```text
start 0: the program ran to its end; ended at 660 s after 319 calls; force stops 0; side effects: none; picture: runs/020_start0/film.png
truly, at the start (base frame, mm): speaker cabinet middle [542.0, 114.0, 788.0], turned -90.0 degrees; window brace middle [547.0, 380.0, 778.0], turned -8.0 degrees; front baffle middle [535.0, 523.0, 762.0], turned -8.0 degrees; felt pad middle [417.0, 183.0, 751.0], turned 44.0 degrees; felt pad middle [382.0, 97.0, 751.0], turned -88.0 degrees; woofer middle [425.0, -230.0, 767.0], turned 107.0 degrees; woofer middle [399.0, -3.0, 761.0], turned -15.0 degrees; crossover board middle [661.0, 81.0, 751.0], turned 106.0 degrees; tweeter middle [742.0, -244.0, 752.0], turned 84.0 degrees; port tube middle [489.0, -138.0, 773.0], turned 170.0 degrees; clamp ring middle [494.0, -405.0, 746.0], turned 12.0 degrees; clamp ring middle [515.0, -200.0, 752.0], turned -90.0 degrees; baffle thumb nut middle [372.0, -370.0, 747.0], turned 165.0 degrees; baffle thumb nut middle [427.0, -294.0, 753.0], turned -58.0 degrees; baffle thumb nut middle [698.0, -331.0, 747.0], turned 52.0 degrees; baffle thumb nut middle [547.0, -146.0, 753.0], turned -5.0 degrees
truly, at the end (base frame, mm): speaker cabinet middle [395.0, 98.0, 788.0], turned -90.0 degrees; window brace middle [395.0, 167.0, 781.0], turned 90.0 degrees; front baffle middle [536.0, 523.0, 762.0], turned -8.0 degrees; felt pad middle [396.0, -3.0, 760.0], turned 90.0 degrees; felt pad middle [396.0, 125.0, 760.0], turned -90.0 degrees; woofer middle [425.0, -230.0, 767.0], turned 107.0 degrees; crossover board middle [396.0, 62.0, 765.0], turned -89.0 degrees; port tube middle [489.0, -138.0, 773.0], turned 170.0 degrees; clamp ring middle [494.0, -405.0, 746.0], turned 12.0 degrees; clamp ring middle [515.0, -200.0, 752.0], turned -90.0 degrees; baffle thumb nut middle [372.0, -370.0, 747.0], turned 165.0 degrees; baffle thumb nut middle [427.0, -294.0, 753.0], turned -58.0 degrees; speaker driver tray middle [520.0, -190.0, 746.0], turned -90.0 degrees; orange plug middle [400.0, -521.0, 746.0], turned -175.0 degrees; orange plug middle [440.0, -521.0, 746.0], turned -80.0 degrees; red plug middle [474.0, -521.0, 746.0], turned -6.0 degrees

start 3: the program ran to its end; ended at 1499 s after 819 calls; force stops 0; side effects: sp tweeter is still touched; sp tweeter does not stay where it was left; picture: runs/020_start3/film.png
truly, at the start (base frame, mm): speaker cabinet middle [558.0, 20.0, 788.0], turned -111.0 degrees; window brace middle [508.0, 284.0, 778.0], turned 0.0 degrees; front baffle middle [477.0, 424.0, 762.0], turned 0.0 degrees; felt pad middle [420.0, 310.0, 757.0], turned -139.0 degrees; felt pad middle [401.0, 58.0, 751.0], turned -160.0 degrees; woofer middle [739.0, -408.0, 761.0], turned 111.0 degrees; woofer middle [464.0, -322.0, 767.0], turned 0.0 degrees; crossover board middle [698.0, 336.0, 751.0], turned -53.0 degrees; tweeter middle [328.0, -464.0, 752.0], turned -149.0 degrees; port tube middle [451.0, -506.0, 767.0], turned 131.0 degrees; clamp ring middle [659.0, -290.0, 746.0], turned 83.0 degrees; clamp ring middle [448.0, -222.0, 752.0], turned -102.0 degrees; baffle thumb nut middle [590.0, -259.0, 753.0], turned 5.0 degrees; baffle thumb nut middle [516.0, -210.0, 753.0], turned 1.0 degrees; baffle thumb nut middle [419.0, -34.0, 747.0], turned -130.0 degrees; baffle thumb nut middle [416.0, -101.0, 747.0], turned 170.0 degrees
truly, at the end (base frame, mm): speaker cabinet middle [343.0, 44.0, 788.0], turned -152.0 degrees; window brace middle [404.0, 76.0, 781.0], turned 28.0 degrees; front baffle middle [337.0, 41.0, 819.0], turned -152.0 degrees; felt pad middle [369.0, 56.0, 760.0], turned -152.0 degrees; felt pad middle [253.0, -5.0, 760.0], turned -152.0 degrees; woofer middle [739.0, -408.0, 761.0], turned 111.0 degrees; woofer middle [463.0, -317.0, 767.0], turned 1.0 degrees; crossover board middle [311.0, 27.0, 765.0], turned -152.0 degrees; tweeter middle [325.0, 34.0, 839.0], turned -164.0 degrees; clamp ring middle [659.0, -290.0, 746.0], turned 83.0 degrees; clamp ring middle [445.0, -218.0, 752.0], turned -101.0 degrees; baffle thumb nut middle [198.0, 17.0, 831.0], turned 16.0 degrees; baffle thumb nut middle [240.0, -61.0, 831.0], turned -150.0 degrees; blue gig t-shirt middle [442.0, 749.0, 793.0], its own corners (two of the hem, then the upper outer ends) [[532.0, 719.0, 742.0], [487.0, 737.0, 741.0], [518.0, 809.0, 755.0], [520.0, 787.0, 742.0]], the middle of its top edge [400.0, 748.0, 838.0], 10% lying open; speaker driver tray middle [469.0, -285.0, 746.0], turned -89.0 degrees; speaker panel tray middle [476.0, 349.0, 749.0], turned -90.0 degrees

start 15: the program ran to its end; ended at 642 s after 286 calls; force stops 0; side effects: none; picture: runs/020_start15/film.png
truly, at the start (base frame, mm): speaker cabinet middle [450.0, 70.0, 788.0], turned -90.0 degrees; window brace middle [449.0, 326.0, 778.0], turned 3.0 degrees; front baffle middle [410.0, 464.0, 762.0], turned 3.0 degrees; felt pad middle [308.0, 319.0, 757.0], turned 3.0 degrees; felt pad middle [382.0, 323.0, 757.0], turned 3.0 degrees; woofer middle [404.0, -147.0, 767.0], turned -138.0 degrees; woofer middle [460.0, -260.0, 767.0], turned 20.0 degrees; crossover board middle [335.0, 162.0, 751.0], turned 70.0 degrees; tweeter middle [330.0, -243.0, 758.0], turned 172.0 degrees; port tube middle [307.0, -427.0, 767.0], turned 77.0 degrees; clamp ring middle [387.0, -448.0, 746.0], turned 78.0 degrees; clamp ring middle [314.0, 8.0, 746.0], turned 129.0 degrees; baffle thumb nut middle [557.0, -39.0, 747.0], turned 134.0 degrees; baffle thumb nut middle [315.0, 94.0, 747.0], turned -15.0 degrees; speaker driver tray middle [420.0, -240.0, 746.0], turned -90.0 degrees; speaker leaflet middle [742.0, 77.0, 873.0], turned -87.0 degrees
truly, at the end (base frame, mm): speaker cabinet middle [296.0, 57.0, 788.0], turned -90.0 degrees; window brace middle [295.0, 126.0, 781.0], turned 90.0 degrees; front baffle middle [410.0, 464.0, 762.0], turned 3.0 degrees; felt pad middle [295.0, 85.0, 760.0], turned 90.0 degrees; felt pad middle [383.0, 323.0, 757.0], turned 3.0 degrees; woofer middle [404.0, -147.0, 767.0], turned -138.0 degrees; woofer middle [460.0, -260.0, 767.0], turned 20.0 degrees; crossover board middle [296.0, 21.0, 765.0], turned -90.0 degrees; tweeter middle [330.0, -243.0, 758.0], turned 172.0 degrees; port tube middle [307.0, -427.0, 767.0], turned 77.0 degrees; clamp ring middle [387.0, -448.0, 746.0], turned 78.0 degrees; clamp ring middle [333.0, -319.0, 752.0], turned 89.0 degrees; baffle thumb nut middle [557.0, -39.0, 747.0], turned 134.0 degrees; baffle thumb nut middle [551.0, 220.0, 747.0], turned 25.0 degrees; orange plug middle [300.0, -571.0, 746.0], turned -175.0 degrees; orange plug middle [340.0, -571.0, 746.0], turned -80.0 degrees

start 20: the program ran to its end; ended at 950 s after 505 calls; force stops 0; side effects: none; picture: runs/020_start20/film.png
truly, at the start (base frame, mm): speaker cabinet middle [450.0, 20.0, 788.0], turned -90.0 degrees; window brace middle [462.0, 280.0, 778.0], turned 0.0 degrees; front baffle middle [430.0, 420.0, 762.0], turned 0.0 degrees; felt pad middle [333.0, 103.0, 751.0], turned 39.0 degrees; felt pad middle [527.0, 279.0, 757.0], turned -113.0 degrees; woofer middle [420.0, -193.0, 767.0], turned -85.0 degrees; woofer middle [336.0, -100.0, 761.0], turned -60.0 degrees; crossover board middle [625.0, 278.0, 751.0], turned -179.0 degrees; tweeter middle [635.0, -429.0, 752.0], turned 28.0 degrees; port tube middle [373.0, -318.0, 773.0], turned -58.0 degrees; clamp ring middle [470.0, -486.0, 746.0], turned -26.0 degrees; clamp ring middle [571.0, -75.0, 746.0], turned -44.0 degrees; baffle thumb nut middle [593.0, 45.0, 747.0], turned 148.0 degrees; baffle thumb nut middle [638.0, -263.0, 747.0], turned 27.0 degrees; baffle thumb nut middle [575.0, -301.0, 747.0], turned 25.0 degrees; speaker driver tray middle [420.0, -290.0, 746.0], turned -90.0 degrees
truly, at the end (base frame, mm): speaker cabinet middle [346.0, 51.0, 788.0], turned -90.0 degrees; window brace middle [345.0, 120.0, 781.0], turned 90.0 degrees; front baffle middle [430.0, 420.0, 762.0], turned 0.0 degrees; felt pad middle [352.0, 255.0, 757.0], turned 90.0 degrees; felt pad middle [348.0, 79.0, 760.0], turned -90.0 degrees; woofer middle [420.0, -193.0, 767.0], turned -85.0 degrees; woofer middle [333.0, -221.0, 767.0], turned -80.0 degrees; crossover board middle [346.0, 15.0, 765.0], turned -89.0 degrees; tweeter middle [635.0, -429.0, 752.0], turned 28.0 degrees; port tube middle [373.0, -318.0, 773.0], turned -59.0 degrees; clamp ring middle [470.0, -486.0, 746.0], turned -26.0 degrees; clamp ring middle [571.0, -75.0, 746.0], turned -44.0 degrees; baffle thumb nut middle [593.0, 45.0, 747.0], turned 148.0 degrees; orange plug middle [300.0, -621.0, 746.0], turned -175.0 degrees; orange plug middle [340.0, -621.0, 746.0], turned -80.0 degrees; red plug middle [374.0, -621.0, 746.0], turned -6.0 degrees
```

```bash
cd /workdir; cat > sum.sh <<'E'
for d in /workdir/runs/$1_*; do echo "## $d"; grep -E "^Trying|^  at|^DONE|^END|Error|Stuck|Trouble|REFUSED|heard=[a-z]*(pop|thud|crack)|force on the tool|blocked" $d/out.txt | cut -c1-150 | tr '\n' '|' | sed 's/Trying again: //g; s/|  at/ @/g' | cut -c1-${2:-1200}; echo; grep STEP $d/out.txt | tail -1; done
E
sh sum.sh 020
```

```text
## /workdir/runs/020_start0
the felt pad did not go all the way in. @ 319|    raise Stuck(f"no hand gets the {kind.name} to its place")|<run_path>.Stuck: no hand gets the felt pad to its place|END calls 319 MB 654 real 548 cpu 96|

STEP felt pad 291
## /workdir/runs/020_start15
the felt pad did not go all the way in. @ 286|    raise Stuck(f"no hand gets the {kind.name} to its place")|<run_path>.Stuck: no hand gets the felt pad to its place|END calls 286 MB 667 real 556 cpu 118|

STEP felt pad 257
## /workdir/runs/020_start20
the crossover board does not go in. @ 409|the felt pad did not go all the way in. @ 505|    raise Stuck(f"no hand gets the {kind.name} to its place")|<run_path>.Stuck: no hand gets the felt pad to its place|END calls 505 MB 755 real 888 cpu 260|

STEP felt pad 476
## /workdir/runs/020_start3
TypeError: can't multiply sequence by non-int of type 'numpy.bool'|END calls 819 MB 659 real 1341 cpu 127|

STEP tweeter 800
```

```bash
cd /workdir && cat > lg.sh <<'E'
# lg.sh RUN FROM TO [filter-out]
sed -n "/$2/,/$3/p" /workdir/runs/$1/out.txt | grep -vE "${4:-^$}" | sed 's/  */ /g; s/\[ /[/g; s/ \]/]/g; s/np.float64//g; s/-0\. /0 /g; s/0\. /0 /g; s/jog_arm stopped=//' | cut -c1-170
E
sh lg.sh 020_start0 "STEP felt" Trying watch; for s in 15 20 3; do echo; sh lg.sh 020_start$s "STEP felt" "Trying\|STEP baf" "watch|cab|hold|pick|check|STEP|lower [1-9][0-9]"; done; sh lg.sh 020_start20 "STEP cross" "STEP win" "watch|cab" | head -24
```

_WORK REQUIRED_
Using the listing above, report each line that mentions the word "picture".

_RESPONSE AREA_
start 0: the program ran to its end; ended at 660 s after 319 calls; force stops 0; side effects: none; picture: runs/020_start0/film.png
start 3: the program ran to its end; ended at 1499 s after 819 calls; force stops 0; side effects: sp tweeter is still touched; sp tweeter does not stay where it was left; picture: runs/020_start3/film.png
start 15: the program ran to its end; ended at 642 s after 286 calls; force stops 0; side effects: none; picture: runs/020_start15/film.png
start 20: the program ran to its end; ended at 950 s after 505 calls; force stops 0; side effects: none; picture: runs/020_start20/film.png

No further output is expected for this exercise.